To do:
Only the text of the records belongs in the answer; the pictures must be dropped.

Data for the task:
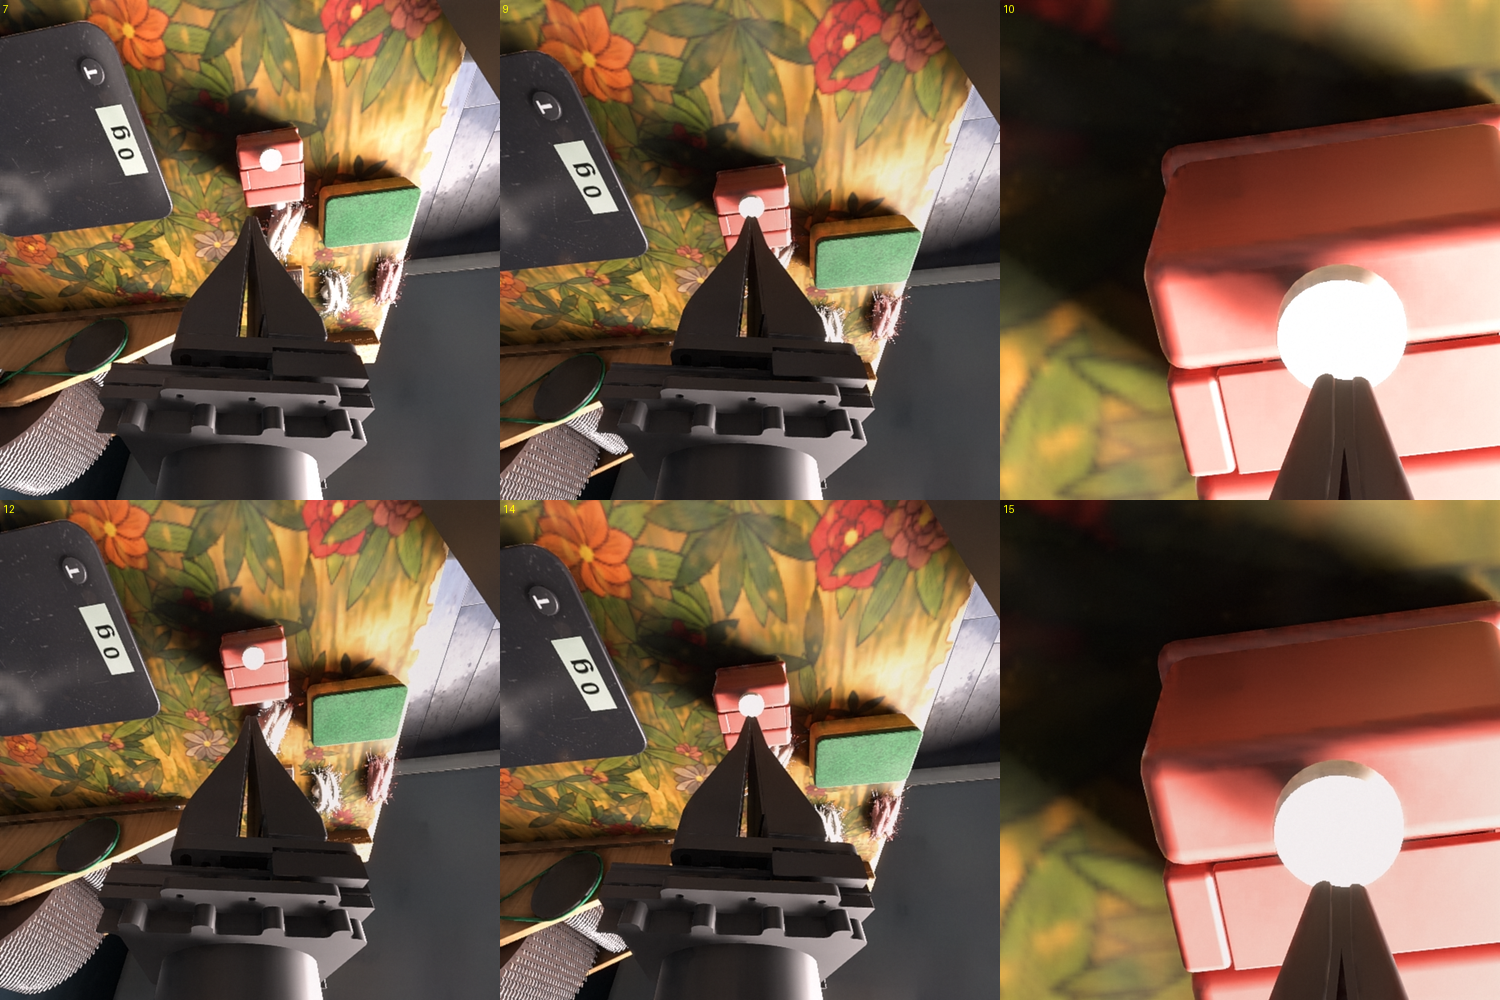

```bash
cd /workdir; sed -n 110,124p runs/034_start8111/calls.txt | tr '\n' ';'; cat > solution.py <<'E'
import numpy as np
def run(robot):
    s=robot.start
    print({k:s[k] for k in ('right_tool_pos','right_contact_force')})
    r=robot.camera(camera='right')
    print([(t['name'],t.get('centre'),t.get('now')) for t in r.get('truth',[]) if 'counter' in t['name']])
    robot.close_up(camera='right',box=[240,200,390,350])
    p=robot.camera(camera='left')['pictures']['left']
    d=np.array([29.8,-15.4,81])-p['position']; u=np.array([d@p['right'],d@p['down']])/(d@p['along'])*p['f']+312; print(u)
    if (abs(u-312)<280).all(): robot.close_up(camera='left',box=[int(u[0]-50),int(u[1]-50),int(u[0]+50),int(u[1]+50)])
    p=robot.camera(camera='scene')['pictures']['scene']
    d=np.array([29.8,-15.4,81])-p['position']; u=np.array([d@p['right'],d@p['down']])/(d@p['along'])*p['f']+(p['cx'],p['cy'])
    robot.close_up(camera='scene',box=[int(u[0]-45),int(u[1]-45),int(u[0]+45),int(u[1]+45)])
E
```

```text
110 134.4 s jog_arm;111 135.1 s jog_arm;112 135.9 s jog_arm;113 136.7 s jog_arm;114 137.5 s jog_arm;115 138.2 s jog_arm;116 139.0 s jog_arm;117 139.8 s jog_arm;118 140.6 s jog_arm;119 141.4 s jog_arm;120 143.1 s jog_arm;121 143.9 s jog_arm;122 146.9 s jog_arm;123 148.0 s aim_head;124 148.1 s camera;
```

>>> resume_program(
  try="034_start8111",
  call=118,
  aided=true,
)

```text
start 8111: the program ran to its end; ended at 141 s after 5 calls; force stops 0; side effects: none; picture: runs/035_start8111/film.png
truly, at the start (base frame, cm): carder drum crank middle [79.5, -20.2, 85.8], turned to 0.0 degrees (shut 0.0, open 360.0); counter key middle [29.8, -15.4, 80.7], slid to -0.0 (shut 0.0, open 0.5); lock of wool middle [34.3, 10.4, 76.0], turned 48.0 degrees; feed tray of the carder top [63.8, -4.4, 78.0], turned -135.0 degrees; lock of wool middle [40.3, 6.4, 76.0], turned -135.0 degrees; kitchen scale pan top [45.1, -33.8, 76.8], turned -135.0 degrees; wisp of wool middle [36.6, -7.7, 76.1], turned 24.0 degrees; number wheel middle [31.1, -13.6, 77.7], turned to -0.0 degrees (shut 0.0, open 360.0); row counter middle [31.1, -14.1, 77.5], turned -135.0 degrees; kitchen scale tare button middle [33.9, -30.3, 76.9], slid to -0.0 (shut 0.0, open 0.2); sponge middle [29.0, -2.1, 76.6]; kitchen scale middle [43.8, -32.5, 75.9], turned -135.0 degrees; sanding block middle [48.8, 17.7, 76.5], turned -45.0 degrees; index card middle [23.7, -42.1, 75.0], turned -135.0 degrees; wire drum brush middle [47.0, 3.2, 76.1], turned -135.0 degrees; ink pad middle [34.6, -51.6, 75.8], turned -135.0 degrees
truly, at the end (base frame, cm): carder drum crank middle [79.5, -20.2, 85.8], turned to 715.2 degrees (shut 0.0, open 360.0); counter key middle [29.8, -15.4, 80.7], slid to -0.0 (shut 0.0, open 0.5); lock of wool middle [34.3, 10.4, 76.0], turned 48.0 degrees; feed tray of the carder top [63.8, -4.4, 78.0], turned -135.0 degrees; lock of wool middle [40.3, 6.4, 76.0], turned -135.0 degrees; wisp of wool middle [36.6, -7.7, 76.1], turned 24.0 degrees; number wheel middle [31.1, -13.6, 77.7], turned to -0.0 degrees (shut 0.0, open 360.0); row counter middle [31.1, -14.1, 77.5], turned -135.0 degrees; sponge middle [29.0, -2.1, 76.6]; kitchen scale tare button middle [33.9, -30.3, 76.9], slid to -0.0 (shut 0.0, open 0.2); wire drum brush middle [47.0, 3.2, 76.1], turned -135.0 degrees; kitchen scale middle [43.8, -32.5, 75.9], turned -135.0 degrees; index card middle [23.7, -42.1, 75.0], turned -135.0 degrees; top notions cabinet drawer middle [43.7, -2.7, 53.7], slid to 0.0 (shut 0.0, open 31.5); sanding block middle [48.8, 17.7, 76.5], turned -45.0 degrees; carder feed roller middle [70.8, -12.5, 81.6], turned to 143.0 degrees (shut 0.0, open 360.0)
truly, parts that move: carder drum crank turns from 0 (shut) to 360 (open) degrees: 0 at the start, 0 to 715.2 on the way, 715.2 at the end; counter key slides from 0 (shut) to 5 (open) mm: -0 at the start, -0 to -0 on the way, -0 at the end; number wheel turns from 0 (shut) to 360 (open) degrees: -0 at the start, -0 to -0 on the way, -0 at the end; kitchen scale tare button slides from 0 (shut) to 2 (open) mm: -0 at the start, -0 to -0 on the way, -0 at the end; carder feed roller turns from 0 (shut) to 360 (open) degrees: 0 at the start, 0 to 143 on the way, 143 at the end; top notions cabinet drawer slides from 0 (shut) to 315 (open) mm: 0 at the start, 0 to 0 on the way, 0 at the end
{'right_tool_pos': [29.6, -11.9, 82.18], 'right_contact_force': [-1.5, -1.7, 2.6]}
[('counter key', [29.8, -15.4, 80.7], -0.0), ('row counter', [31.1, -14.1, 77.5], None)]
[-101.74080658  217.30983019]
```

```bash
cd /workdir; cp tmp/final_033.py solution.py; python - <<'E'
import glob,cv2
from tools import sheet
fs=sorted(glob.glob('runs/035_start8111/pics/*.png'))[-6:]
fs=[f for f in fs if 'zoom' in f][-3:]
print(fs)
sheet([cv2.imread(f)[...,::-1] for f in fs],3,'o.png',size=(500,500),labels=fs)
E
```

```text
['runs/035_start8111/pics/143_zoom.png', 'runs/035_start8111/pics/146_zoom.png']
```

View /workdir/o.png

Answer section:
```bash
cd /workdir; sed -n 110,124p runs/034_start8111/calls.txt | tr '\n' ';'; cat > solution.py <<'E'
import numpy as np
def run(robot):
    s=robot.start
    print({k:s[k] for k in ('right_tool_pos','right_contact_force')})
    r=robot.camera(camera='right')
    print([(t['name'],t.get('centre'),t.get('now')) for t in r.get('truth',[]) if 'counter' in t['name']])
    robot.close_up(camera='right',box=[240,200,390,350])
    p=robot.camera(camera='left')['pictures']['left']
    d=np.array([29.8,-15.4,81])-p['position']; u=np.array([d@p['right'],d@p['down']])/(d@p['along'])*p['f']+312; print(u)
    if (abs(u-312)<280).all(): robot.close_up(camera='left',box=[int(u[0]-50),int(u[1]-50),int(u[0]+50),int(u[1]+50)])
    p=robot.camera(camera='scene')['pictures']['scene']
    d=np.array([29.8,-15.4,81])-p['position']; u=np.array([d@p['right'],d@p['down']])/(d@p['along'])*p['f']+(p['cx'],p['cy'])
    robot.close_up(camera='scene',box=[int(u[0]-45),int(u[1]-45),int(u[0]+45),int(u[1]+45)])
E
```

```text
110 134.4 s jog_arm;111 135.1 s jog_arm;112 135.9 s jog_arm;113 136.7 s jog_arm;114 137.5 s jog_arm;115 138.2 s jog_arm;116 139.0 s jog_arm;117 139.8 s jog_arm;118 140.6 s jog_arm;119 141.4 s jog_arm;120 143.1 s jog_arm;121 143.9 s jog_arm;122 146.9 s jog_arm;123 148.0 s aim_head;124 148.1 s camera;
```

>>> resume_program(
  try="034_start8111",
  call=118,
  aided=true,
)

```text
start 8111: the program ran to its end; ended at 141 s after 5 calls; force stops 0; side effects: none; picture: runs/035_start8111/film.png
truly, at the start (base frame, cm): carder drum crank middle [79.5, -20.2, 85.8], turned to 0.0 degrees (shut 0.0, open 360.0); counter key middle [29.8, -15.4, 80.7], slid to -0.0 (shut 0.0, open 0.5); lock of wool middle [34.3, 10.4, 76.0], turned 48.0 degrees; feed tray of the carder top [63.8, -4.4, 78.0], turned -135.0 degrees; lock of wool middle [40.3, 6.4, 76.0], turned -135.0 degrees; kitchen scale pan top [45.1, -33.8, 76.8], turned -135.0 degrees; wisp of wool middle [36.6, -7.7, 76.1], turned 24.0 degrees; number wheel middle [31.1, -13.6, 77.7], turned to -0.0 degrees (shut 0.0, open 360.0); row counter middle [31.1, -14.1, 77.5], turned -135.0 degrees; kitchen scale tare button middle [33.9, -30.3, 76.9], slid to -0.0 (shut 0.0, open 0.2); sponge middle [29.0, -2.1, 76.6]; kitchen scale middle [43.8, -32.5, 75.9], turned -135.0 degrees; sanding block middle [48.8, 17.7, 76.5], turned -45.0 degrees; index card middle [23.7, -42.1, 75.0], turned -135.0 degrees; wire drum brush middle [47.0, 3.2, 76.1], turned -135.0 degrees; ink pad middle [34.6, -51.6, 75.8], turned -135.0 degrees
truly, at the end (base frame, cm): carder drum crank middle [79.5, -20.2, 85.8], turned to 715.2 degrees (shut 0.0, open 360.0); counter key middle [29.8, -15.4, 80.7], slid to -0.0 (shut 0.0, open 0.5); lock of wool middle [34.3, 10.4, 76.0], turned 48.0 degrees; feed tray of the carder top [63.8, -4.4, 78.0], turned -135.0 degrees; lock of wool middle [40.3, 6.4, 76.0], turned -135.0 degrees; wisp of wool middle [36.6, -7.7, 76.1], turned 24.0 degrees; number wheel middle [31.1, -13.6, 77.7], turned to -0.0 degrees (shut 0.0, open 360.0); row counter middle [31.1, -14.1, 77.5], turned -135.0 degrees; sponge middle [29.0, -2.1, 76.6]; kitchen scale tare button middle [33.9, -30.3, 76.9], slid to -0.0 (shut 0.0, open 0.2); wire drum brush middle [47.0, 3.2, 76.1], turned -135.0 degrees; kitchen scale middle [43.8, -32.5, 75.9], turned -135.0 degrees; index card middle [23.7, -42.1, 75.0], turned -135.0 degrees; top notions cabinet drawer middle [43.7, -2.7, 53.7], slid to 0.0 (shut 0.0, open 31.5); sanding block middle [48.8, 17.7, 76.5], turned -45.0 degrees; carder feed roller middle [70.8, -12.5, 81.6], turned to 143.0 degrees (shut 0.0, open 360.0)
truly, parts that move: carder drum crank turns from 0 (shut) to 360 (open) degrees: 0 at the start, 0 to 715.2 on the way, 715.2 at the end; counter key slides from 0 (shut) to 5 (open) mm: -0 at the start, -0 to -0 on the way, -0 at the end; number wheel turns from 0 (shut) to 360 (open) degrees: -0 at the start, -0 to -0 on the way, -0 at the end; kitchen scale tare button slides from 0 (shut) to 2 (open) mm: -0 at the start, -0 to -0 on the way, -0 at the end; carder feed roller turns from 0 (shut) to 360 (open) degrees: 0 at the start, 0 to 143 on the way, 143 at the end; top notions cabinet drawer slides from 0 (shut) to 315 (open) mm: 0 at the start, 0 to 0 on the way, 0 at the end
{'right_tool_pos': [29.6, -11.9, 82.18], 'right_contact_force': [-1.5, -1.7, 2.6]}
[('counter key', [29.8, -15.4, 80.7], -0.0), ('row counter', [31.1, -14.1, 77.5], None)]
[-101.74080658  217.30983019]
```

```bash
cd /workdir; cp tmp/final_033.py solution.py; python - <<'E'
import glob,cv2
from tools import sheet
fs=sorted(glob.glob('runs/035_start8111/pics/*.png'))[-6:]
fs=[f for f in fs if 'zoom' in f][-3:]
print(fs)
sheet([cv2.imread(f)[...,::-1] for f in fs],3,'o.png',size=(500,500),labels=fs)
E
```

```text
['runs/035_start8111/pics/143_zoom.png', 'runs/035_start8111/pics/146_zoom.png']
```

View /workdir/o.png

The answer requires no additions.